Okta Agent Discovery for shadow AI security unveiled

Okta has announced Agent Discovery within its Identity Security Posture Management platform, introducing new capabilities to detect and manage shadow AI risks inside enterprises. The move reflects growing concerns around unmonitored AI agents operating beyond traditional security oversight.

Positioned as part of the Okta for AI Agents solution, the capability is designed to help organisations identify unknown and sanctioned AI agents, uncover identity misconfigurations and assess potential risk exposure.

Identity as the control layer

According to Okta, AI agents operate primarily at the application layer rather than at the network or device level. These agents often rely on non-human identities with broad and long-lived privileges.

Harish Peri, SVP and GM of AI Security, Okta, stated that identity acts as the control plane in what he described as the agentic enterprise. He noted that discovering and mapping every agent and its permissions enables organisations to secure both approved and shadow AI deployments at scale.

The Okta Agent Discovery for shadow AI security capability focuses on providing visibility into how AI agents interact with enterprise systems and what level of access they hold.

The rise of shadow AI

The announcement highlights a shift from shadow IT to what the company describes as shadow AI. Organisations increasingly face scenarios where employees deploy AI tools without formal approval.

According to industry data cited in the release, 69 percent of organisations suspect or have evidence of employees using prohibited generative AI tools. It also predicts that by 2030, more than 40 percent of enterprises may experience security or compliance incidents directly linked to unauthorised shadow AI.

This shift is driven by the democratisation of agent creation. Employees can provision digital workers through agent builder platforms, often without IT oversight. Many of these tools use OAuth grants that allow data movement outside established security perimeters.

Discovering unsanctioned agents

The Okta Agent Discovery for shadow AI security feature identifies OAuth consents and detects agents built on unsanctioned platforms. By surfacing these connections at their origin point, organisations can track AI tools before they evolve into backend integrations or complex application-to-application connections.

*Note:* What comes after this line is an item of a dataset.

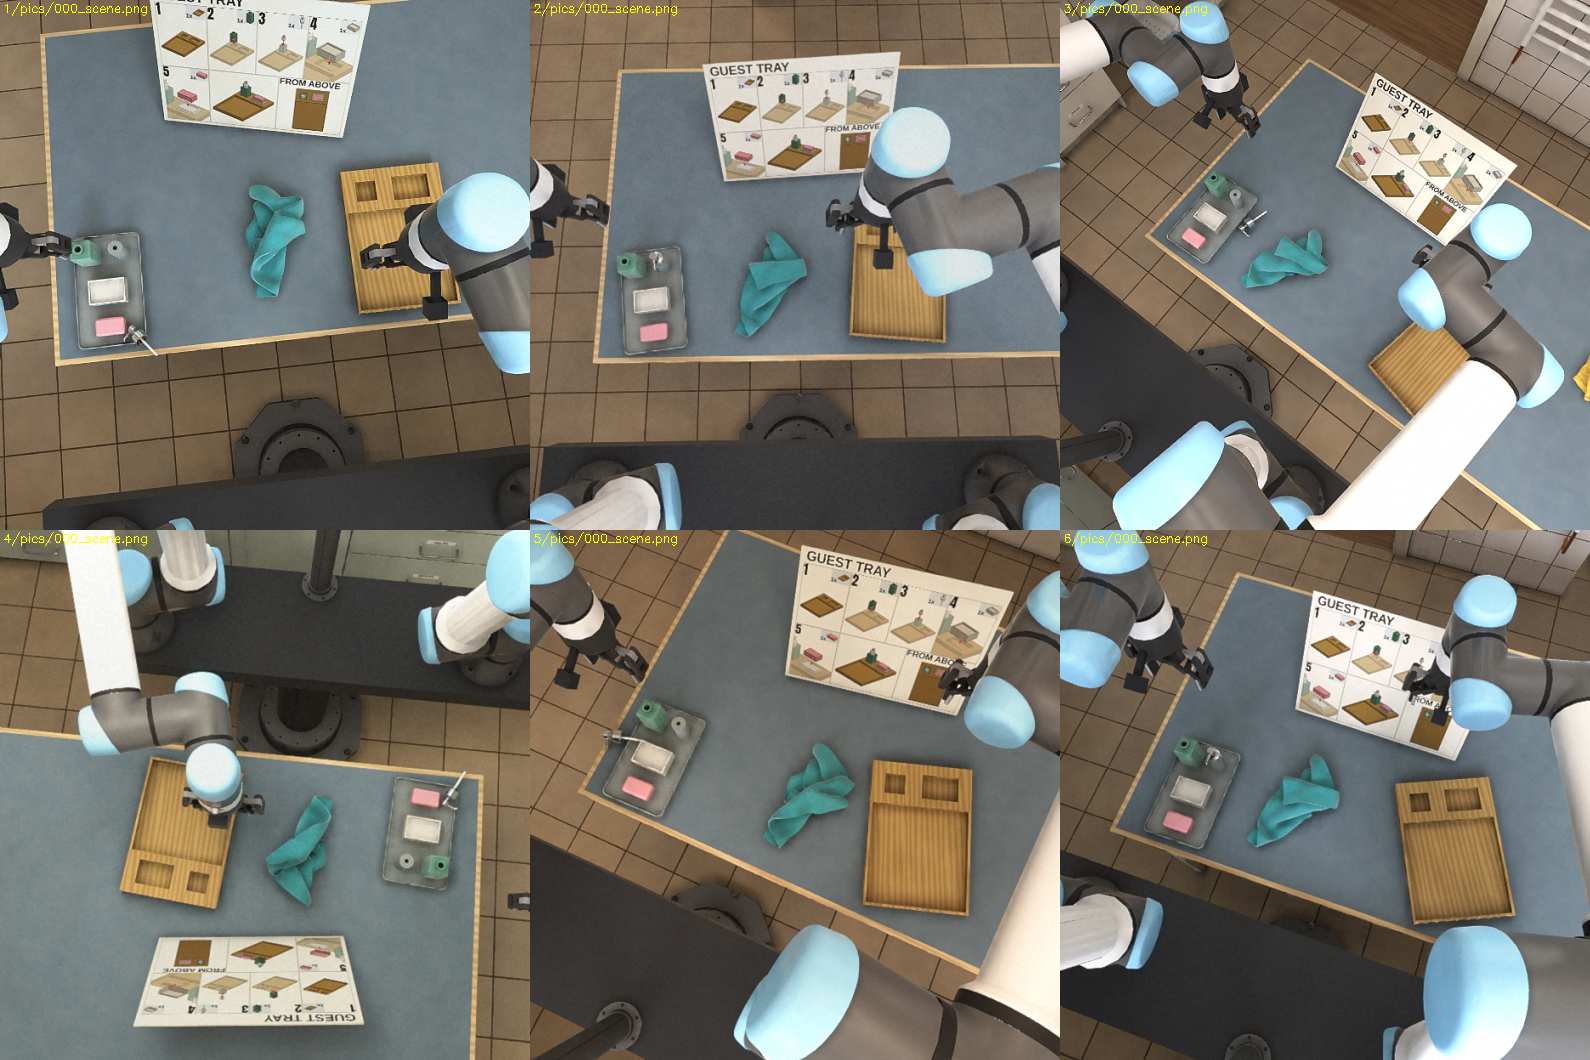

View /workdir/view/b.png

Through browser integration, including Google Chrome, the system captures real-time signals to map relationships between client applications and resource applications. It alerts security teams when unknown agents gain permissions to access critical data.

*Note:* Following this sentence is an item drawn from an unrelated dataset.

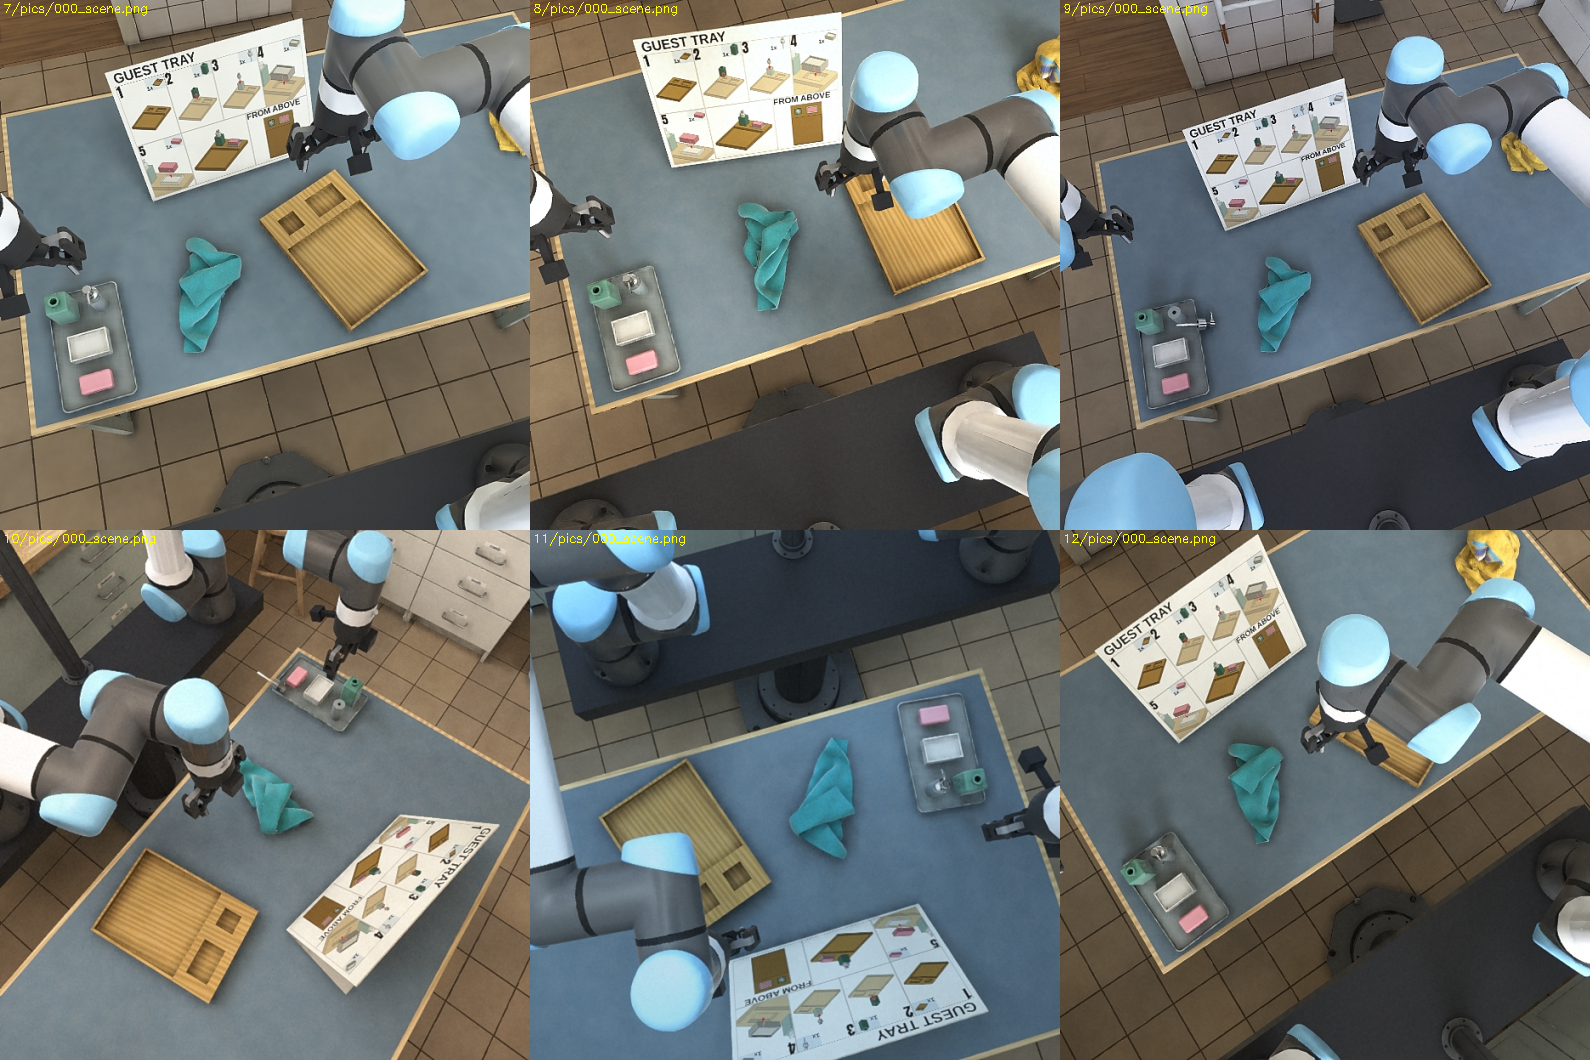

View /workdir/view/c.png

The tool also reveals specific scopes and permissions granted to AI agents, exposing applications that may have bypassed formal security reviews.

James Simcox, Chief Operations and Product Officer, Equals Money, stated that unmanaged AI agents can create blind spots where enterprise systems connect to external tools without oversight. He emphasised the need for continuous discovery to understand which agents exist, who owns them and what access they hold.

From discovery to governance

Once discovered, organisations can register AI agents as managed identities within Okta. This allows security teams to assign human ownership, enforce baseline security policies and bring agents under formal governance controls.

The broader objective of Okta Agent Discovery for shadow AI security is to convert unknown digital workers into accountable and policy-enforced assets within enterprise environments.

Expanding into high-risk AI environments

Okta also indicated that it plans to expand continuous discovery capabilities beyond unsanctioned platforms. Future updates will extend coverage to managed AI and machine learning environments, including large language models.

The company stated that this expansion will help security teams govern high-risk identities associated with critical AI systems.

As enterprises adopt AI tools at scale, visibility into non-human identities and agent permissions is emerging as a core security requirement. The introduction of Okta Agent Discovery for shadow AI security reflects a broader industry shift toward identity-centred governance in increasingly automated environments.